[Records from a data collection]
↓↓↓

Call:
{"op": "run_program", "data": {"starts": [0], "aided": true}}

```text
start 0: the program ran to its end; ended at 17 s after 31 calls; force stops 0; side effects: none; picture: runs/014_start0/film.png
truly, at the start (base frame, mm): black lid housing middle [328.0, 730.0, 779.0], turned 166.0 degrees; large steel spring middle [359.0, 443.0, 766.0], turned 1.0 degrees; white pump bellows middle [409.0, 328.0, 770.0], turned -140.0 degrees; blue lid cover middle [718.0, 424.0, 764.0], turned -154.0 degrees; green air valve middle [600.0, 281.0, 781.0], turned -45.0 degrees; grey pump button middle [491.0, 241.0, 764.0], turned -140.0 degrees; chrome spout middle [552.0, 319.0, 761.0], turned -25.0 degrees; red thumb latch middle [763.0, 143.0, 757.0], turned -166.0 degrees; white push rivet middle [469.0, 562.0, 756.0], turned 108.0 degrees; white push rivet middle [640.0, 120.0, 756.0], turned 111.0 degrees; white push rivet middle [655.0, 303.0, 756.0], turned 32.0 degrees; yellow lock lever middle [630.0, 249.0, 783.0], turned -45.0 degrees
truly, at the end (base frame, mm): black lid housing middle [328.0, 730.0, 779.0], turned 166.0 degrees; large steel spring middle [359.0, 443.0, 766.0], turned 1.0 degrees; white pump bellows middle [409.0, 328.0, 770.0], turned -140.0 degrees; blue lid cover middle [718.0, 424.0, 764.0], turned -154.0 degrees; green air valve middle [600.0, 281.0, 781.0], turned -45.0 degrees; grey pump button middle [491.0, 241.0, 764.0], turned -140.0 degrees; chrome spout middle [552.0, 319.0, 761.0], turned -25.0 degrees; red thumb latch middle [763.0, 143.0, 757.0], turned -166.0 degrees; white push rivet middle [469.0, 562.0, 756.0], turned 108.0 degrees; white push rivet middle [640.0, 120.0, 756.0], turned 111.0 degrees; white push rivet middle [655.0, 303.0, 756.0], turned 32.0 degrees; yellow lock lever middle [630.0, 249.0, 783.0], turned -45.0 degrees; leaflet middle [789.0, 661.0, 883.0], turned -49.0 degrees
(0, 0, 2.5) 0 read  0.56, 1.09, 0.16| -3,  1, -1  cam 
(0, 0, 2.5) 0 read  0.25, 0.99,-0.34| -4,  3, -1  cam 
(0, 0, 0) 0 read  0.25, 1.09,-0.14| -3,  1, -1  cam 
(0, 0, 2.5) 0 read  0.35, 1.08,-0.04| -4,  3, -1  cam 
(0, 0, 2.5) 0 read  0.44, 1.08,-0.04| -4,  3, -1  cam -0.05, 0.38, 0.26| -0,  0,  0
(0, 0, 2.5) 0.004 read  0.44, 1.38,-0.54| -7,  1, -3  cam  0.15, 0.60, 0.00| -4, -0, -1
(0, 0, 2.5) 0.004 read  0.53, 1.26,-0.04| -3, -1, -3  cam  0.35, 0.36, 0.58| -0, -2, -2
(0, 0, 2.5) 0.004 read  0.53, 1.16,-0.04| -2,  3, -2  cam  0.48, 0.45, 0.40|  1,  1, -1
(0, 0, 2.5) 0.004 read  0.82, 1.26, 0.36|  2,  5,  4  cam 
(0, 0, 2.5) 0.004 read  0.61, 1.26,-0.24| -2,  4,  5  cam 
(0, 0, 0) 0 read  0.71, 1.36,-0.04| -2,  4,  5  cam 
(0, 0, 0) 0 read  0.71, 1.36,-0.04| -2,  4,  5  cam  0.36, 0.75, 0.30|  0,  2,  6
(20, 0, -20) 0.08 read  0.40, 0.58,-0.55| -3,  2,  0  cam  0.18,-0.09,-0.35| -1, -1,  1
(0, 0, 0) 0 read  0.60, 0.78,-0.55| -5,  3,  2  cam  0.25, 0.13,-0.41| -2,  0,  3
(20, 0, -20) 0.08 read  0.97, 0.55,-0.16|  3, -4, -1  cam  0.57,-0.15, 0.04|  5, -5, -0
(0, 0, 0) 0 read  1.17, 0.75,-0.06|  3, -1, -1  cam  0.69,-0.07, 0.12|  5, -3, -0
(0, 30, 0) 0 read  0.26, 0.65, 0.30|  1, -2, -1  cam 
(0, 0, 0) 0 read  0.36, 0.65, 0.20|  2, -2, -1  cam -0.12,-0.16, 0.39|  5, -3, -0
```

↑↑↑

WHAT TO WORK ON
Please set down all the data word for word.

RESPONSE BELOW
Call:
{"op": "run_program", "data": {"starts": [0], "aided": true}}

```text
start 0: the program ran to its end; ended at 17 s after 31 calls; force stops 0; side effects: none; picture: runs/014_start0/film.png
truly, at the start (base frame, mm): black lid housing middle [328.0, 730.0, 779.0], turned 166.0 degrees; large steel spring middle [359.0, 443.0, 766.0], turned 1.0 degrees; white pump bellows middle [409.0, 328.0, 770.0], turned -140.0 degrees; blue lid cover middle [718.0, 424.0, 764.0], turned -154.0 degrees; green air valve middle [600.0, 281.0, 781.0], turned -45.0 degrees; grey pump button middle [491.0, 241.0, 764.0], turned -140.0 degrees; chrome spout middle [552.0, 319.0, 761.0], turned -25.0 degrees; red thumb latch middle [763.0, 143.0, 757.0], turned -166.0 degrees; white push rivet middle [469.0, 562.0, 756.0], turned 108.0 degrees; white push rivet middle [640.0, 120.0, 756.0], turned 111.0 degrees; white push rivet middle [655.0, 303.0, 756.0], turned 32.0 degrees; yellow lock lever middle [630.0, 249.0, 783.0], turned -45.0 degrees
truly, at the end (base frame, mm): black lid housing middle [328.0, 730.0, 779.0], turned 166.0 degrees; large steel spring middle [359.0, 443.0, 766.0], turned 1.0 degrees; white pump bellows middle [409.0, 328.0, 770.0], turned -140.0 degrees; blue lid cover middle [718.0, 424.0, 764.0], turned -154.0 degrees; green air valve middle [600.0, 281.0, 781.0], turned -45.0 degrees; grey pump button middle [491.0, 241.0, 764.0], turned -140.0 degrees; chrome spout middle [552.0, 319.0, 761.0], turned -25.0 degrees; red thumb latch middle [763.0, 143.0, 757.0], turned -166.0 degrees; white push rivet middle [469.0, 562.0, 756.0], turned 108.0 degrees; white push rivet middle [640.0, 120.0, 756.0], turned 111.0 degrees; white push rivet middle [655.0, 303.0, 756.0], turned 32.0 degrees; yellow lock lever middle [630.0, 249.0, 783.0], turned -45.0 degrees; leaflet middle [789.0, 661.0, 883.0], turned -49.0 degrees
(0, 0, 2.5) 0 read  0.56, 1.09, 0.16| -3,  1, -1  cam 
(0, 0, 2.5) 0 read  0.25, 0.99,-0.34| -4,  3, -1  cam 
(0, 0, 0) 0 read  0.25, 1.09,-0.14| -3,  1, -1  cam 
(0, 0, 2.5) 0 read  0.35, 1.08,-0.04| -4,  3, -1  cam 
(0, 0, 2.5) 0 read  0.44, 1.08,-0.04| -4,  3, -1  cam -0.05, 0.38, 0.26| -0,  0,  0
(0, 0, 2.5) 0.004 read  0.44, 1.38,-0.54| -7,  1, -3  cam  0.15, 0.60, 0.00| -4, -0, -1
(0, 0, 2.5) 0.004 read  0.53, 1.26,-0.04| -3, -1, -3  cam  0.35, 0.36, 0.58| -0, -2, -2
(0, 0, 2.5) 0.004 read  0.53, 1.16,-0.04| -2,  3, -2  cam  0.48, 0.45, 0.40|  1,  1, -1
(0, 0, 2.5) 0.004 read  0.82, 1.26, 0.36|  2,  5,  4  cam 
(0, 0, 2.5) 0.004 read  0.61, 1.26,-0.24| -2,  4,  5  cam 
(0, 0, 0) 0 read  0.71, 1.36,-0.04| -2,  4,  5  cam 
(0, 0, 0) 0 read  0.71, 1.36,-0.04| -2,  4,  5  cam  0.36, 0.75, 0.30|  0,  2,  6
(20, 0, -20) 0.08 read  0.40, 0.58,-0.55| -3,  2,  0  cam  0.18,-0.09,-0.35| -1, -1,  1
(0, 0, 0) 0 read  0.60, 0.78,-0.55| -5,  3,  2  cam  0.25, 0.13,-0.41| -2,  0,  3
(20, 0, -20) 0.08 read  0.97, 0.55,-0.16|  3, -4, -1  cam  0.57,-0.15, 0.04|  5, -5, -0
(0, 0, 0) 0 read  1.17, 0.75,-0.06|  3, -1, -1  cam  0.69,-0.07, 0.12|  5, -3, -0
(0, 30, 0) 0 read  0.26, 0.65, 0.30|  1, -2, -1  cam 
(0, 0, 0) 0 read  0.36, 0.65, 0.20|  2, -2, -1  cam -0.12,-0.16, 0.39|  5, -3, -0
```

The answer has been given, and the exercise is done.